例えば、営業役を経験した後に顧客役を担当すると「どのような説明が分かりにくかったか」「どんな質問に答えてもらえると安心するか」といった顧客視点での気づきが得られます。逆に、顧客役から営業役に切り替えることで、「相手の反応を見ながら話すことの難しさ」や「質問に対する即座の対応力の重要性」を体感することが可能です。役割を交代することで、多角的な視点が養われ、相手の立場を理解した柔軟な対応力が身につきます。また、参加者全員が両方の役割を経験することで、チーム内での学びの共有も促進され、組織全体のスキル向上に繋がります。

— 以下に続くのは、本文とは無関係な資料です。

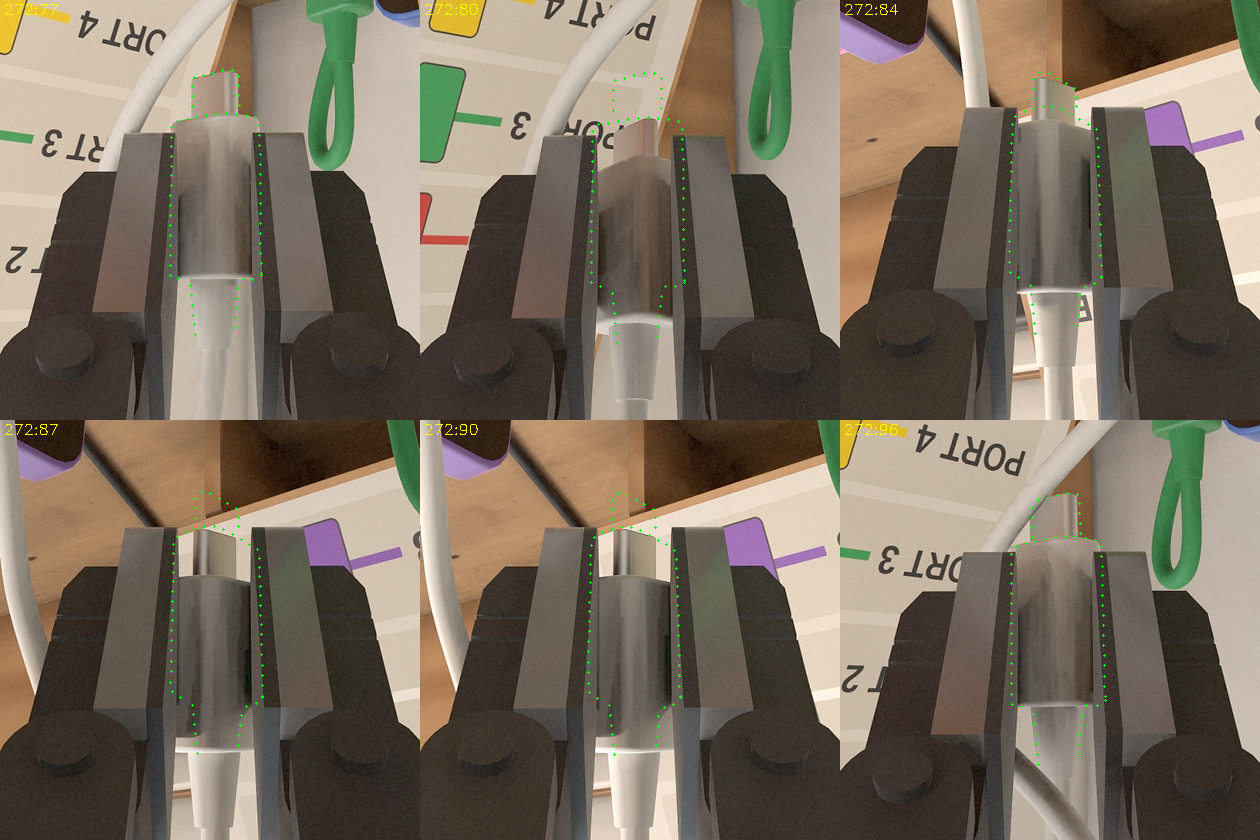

ロープレは実務を疑似体験しながらスキルを磨ける有効な研修手法です。一部で「意味がない」と言われる背景には、目的の不明確さやシナリオの不適切さなど、運用上の課題が多く存在します。しかし、評価軸の明確化や適切なフィードバック、継続的な改善サイクルが整っていれば、ロープレの効果は大きく高まります。
企業研修として導入する際は、目的と評価項目の設定、短時間の反復練習、動画やAIツールの活用など、実務に合った工夫を取り入れることが重要です。明日から始められる取り組みとして、まずは自社に合ったロープレの検討や、フィードバックを確実に残す仕組みづくりから始めてみてください。この記事が効果的で意味あるロープレ実施のきっかけとなれば幸いです。